Sua trajetória reúne títulos importantes. Em 1966, a professora obteve seu PhD com a tese Categories of Set Valued Functors, orientada por Peter J. Freyd e William Lawvere. A partir do mesmo ano, ocupou a posição de pesquisadora de pós-doutorado na Universidade McGill, onde se tornou professora assistente em 1969, sendo a única mulher do Departamento de Matemática e Estatística por cerca de 30 anos. Tornou-se professora titular em 1985 e se aposentou como Professora Emérita em 2003.

Confira o depoimento de Silvia Bunge e Eric Bunge, filhos da pesquisadora:

A nossa mãe nasceu e cresceu em Buenos Aires, após ela e o nosso pai, o falecido filósofo Mario Bunge, viverem nos Estados Unidos e na Europa antes de se estabelecerem em Montreal por décadas. Ela era uma matemática teórica com muitos interesses diversos, incluindo música, literatura, arquitetura, política e muito mais. Ao longo da sua carreira, a nossa mãe esteve também muito envolvida na luta pelos direitos humanos, defendendo matemáticos encarcerados pelas suas convicções políticas e sensibilizando para as suas condições. Era uma leitora ávida de muitas revistas internacionais e uma crítica intransigente das nações que não defendiam os direitos humanos.

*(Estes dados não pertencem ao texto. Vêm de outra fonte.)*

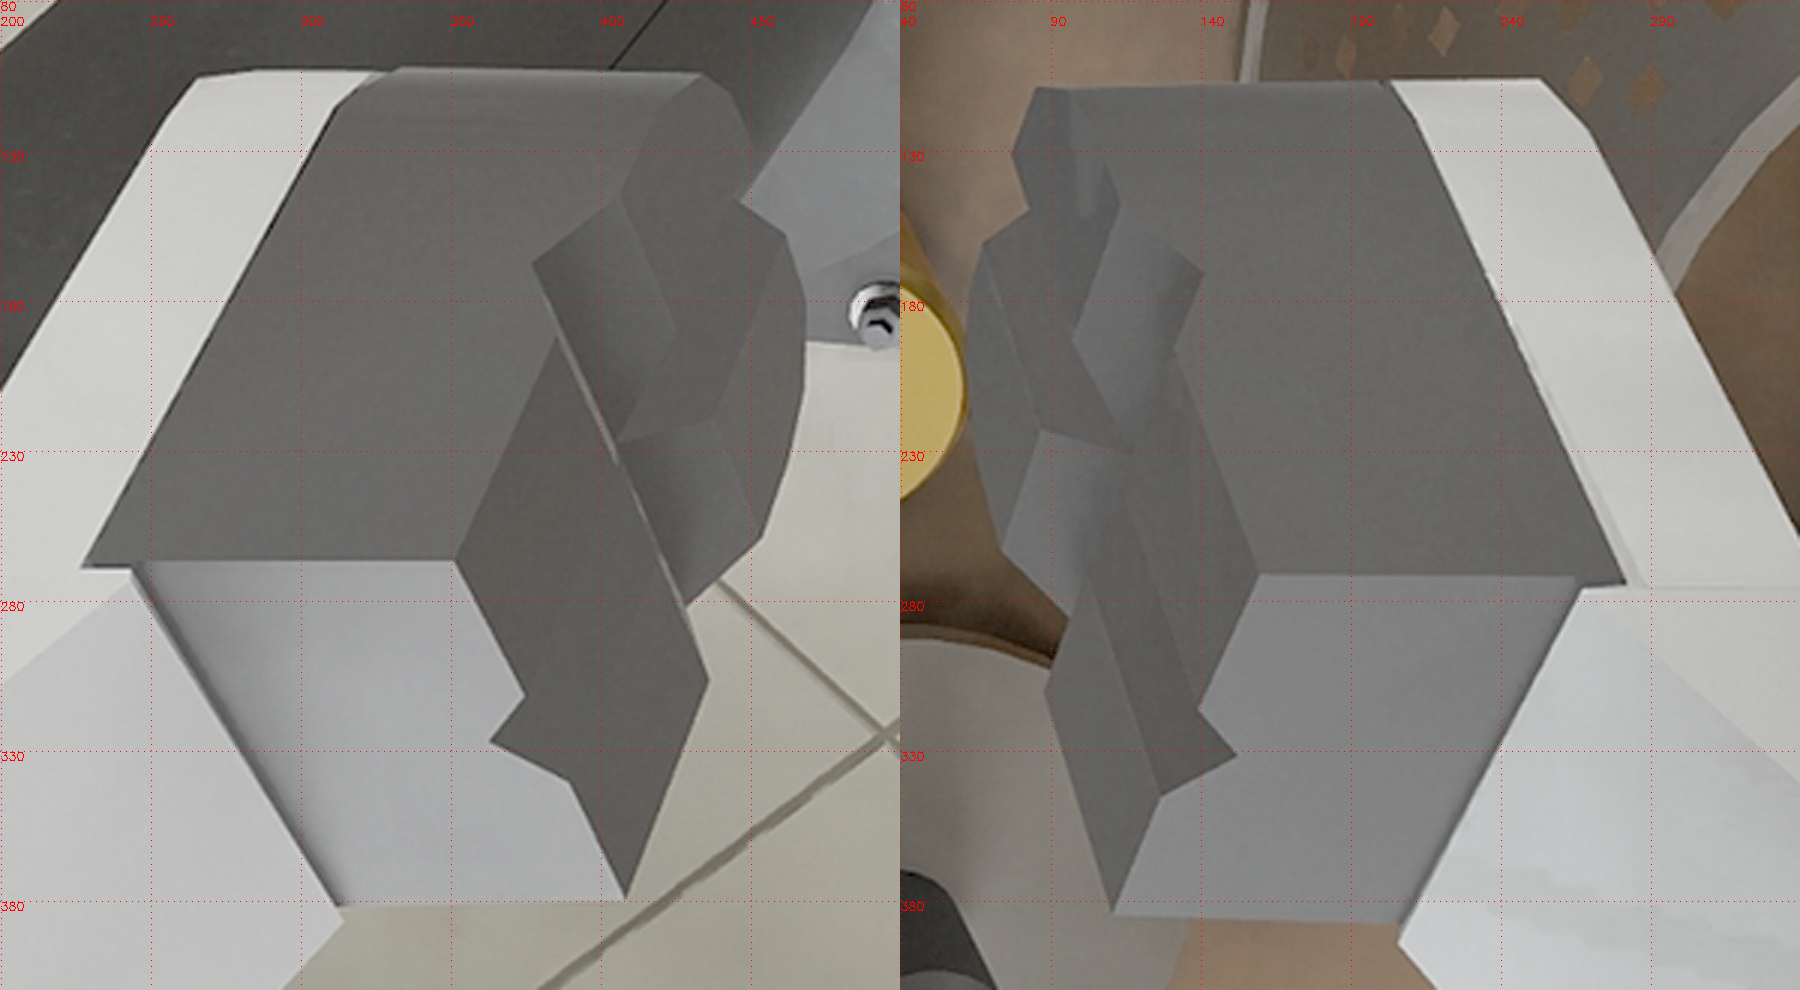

Ela foi a única mulher no seu departamento na Universidade McGill durante os primeiros 30 anos do seu cargo de professora. Vivenciou o sexismo, mas não se considerava feminista; limitava-se a seguir a sua paixão pela matemática. Não falava muito sobre o seu trabalho (nós não o teríamos compreendido), mas tem sido gratificante ouvir dos seus colegas e antigos alunos que era uma matemática brilhante, uma professora inspiradora, generosa e uma colega calorosa.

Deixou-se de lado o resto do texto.